Doctors also use a standardized scoring tool called the NIH Stroke Scale to grade severity. It tests things like limb strength, speech, vision, and awareness. Scores range from 0 to 42: 0 to 5 indicates a minor stroke, 6 to 15 moderate, 16 to 20 moderate-to-severe, and 21 and above severe.

Emergency Treatment

For ischemic strokes, the primary treatment is a clot-dissolving medication given through an IV. This must be administered within 4.5 hours of symptom onset to be effective. In select cases where imaging shows brain tissue that can still be saved, the window may extend to 9 hours, including for people who wake up with stroke symptoms.

For larger clots blocking major arteries, a procedure called mechanical thrombectomy can physically remove the clot using a catheter threaded through blood vessels. This can be performed up to 24 hours after symptoms begin in eligible patients, a significantly wider window than medication alone. Not every stroke qualifies: the blockage needs to involve a large artery, and imaging must show that enough brain tissue remains viable to justify the procedure.

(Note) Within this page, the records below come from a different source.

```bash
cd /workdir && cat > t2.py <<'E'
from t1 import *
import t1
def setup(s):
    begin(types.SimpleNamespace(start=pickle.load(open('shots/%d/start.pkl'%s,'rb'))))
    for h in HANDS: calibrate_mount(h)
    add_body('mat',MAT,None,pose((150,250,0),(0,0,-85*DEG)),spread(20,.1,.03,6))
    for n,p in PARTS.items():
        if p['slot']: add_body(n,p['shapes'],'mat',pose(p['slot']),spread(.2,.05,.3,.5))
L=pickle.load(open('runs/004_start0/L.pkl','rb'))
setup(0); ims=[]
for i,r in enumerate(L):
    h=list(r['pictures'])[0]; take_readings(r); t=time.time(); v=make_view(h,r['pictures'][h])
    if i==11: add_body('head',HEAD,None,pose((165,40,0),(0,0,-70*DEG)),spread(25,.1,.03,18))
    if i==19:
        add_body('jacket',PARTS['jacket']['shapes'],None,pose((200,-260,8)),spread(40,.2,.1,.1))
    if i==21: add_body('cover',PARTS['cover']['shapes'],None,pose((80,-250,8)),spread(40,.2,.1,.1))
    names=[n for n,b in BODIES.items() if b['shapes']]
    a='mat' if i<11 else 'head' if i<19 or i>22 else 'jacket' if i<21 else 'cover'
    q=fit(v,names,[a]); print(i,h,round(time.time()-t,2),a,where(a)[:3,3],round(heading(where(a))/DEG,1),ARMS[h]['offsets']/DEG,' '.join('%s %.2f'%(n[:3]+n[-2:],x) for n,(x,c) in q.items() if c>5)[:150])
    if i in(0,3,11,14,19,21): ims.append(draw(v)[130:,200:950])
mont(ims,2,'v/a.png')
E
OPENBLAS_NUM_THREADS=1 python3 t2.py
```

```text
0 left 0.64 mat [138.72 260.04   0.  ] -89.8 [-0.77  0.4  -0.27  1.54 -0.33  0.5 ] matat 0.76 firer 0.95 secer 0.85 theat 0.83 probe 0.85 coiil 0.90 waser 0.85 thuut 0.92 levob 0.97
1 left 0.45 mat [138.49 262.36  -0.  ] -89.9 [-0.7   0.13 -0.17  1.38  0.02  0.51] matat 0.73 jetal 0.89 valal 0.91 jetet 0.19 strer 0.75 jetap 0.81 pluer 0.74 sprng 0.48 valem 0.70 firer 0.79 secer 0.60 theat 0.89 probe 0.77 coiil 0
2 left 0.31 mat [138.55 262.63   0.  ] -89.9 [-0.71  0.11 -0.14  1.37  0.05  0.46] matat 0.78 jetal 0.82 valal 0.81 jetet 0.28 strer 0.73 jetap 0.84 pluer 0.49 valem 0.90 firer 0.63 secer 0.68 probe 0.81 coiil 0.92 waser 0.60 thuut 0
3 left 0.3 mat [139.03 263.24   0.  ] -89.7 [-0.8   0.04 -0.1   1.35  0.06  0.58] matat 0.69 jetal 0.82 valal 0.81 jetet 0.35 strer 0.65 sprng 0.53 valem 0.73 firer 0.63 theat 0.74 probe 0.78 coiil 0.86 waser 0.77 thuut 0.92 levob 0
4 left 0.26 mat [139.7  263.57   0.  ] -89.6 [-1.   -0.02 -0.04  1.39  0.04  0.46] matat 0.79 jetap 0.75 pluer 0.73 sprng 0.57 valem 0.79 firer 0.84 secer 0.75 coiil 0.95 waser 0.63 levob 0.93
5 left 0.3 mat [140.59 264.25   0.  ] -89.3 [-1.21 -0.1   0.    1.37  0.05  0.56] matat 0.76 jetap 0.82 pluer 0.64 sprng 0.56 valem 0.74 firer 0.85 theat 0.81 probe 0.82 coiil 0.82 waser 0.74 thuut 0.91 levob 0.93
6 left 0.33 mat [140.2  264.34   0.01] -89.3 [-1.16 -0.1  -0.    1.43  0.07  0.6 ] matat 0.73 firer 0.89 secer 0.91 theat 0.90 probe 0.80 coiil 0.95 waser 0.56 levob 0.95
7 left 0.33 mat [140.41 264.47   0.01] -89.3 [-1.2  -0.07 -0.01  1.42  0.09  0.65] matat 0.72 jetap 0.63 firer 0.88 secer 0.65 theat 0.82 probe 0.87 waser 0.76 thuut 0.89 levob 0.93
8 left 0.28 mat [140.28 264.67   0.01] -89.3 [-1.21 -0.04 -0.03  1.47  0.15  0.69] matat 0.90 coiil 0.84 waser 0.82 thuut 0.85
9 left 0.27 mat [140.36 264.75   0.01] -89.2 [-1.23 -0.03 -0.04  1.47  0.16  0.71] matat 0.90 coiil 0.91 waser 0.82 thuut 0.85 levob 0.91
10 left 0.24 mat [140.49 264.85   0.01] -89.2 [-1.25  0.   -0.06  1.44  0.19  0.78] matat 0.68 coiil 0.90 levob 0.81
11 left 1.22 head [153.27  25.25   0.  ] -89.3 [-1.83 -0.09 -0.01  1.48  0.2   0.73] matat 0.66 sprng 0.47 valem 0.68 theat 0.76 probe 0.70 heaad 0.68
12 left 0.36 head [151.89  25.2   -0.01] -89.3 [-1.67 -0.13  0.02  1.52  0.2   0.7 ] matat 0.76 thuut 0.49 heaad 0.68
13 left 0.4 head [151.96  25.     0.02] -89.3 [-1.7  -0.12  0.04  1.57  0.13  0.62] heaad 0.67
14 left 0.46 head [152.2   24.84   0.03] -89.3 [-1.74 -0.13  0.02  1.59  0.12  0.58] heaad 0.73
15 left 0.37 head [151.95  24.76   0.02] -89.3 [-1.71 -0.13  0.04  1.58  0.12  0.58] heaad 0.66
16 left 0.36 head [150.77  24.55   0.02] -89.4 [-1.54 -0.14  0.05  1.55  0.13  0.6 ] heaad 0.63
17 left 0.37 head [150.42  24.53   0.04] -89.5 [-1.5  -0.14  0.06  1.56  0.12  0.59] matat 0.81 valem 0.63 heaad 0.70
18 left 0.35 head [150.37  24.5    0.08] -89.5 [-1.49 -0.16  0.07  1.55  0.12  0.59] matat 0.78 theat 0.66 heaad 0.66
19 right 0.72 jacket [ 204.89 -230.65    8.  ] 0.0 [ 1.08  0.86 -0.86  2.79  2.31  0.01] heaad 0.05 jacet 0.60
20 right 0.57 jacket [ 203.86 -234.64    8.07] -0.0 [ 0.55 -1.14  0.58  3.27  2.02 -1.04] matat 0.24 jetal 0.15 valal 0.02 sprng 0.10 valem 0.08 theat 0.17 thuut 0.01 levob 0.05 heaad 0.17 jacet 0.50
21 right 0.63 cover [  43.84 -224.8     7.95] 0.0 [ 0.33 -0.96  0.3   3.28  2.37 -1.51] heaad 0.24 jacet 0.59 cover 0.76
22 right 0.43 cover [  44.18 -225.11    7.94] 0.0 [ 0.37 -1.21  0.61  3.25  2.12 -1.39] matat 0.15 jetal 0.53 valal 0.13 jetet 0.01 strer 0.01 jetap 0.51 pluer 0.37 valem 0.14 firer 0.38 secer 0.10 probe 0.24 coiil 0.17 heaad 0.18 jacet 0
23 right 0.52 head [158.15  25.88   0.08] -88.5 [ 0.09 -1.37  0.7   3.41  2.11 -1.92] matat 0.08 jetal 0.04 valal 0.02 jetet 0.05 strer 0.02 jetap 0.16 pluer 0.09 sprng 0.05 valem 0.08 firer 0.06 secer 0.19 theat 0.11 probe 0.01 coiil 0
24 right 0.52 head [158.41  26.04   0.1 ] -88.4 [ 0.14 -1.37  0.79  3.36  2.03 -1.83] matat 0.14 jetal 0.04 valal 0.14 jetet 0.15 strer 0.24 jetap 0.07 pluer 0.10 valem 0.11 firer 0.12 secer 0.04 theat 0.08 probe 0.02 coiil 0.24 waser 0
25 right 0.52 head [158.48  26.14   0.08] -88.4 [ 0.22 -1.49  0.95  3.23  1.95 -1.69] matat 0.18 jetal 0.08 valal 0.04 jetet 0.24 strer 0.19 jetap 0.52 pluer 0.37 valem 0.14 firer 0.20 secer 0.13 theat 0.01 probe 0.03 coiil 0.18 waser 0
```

Hemorrhagic strokes require a different approach entirely. Clot-dissolving drugs would make the bleeding worse. Treatment focuses on controlling blood pressure, stopping the bleed, and sometimes surgical intervention to relieve pressure on the brain.

Major Risk Factors

High blood pressure is the single biggest risk factor for stroke. It damages artery walls over time, making them more prone to both clots and ruptures. Many people with high blood pressure have no symptoms, which is why routine screening matters.

Diabetes roughly doubles stroke risk, partly because high blood sugar damages blood vessels and partly because diabetes tends to travel with high blood pressure and high cholesterol. Heart conditions, particularly atrial fibrillation (an irregular heartbeat), are another major contributor. Irregular rhythms allow blood to pool in the heart and form clots that can travel to the brain.

Other significant risk factors include high cholesterol, which narrows arteries with plaque buildup; obesity, which drives up blood pressure, cholesterol, and diabetes risk; smoking, which damages blood vessels and reduces oxygen in the blood; and heavy alcohol use, which raises blood pressure and triglyceride levels. Sickle cell disease is an important cause of ischemic stroke in children, particularly Black children, because abnormally shaped red blood cells can block blood flow to the brain.

Recovery and Long-Term Outlook

Recovery after a CVA varies enormously depending on the stroke’s severity, location, and how quickly treatment was received. The most rapid improvement typically happens in the first three to six months. About 58% of patients with significant disability after a stroke improve by at least one functional level within three months, and roughly a quarter continue to show gains between 3 and 12 months.

The long-term numbers are sobering: nearly 45% of stroke survivors over age 65 have persistent moderate or severe disability. This can include difficulty walking, trouble with speech or language, problems with memory and thinking, emotional changes, and difficulty with daily activities like dressing or eating. Rehabilitation, including physical, occupational, and speech therapy, plays a central role in recovery and can continue to produce results well beyond the initial months, though the pace of improvement does slow over time.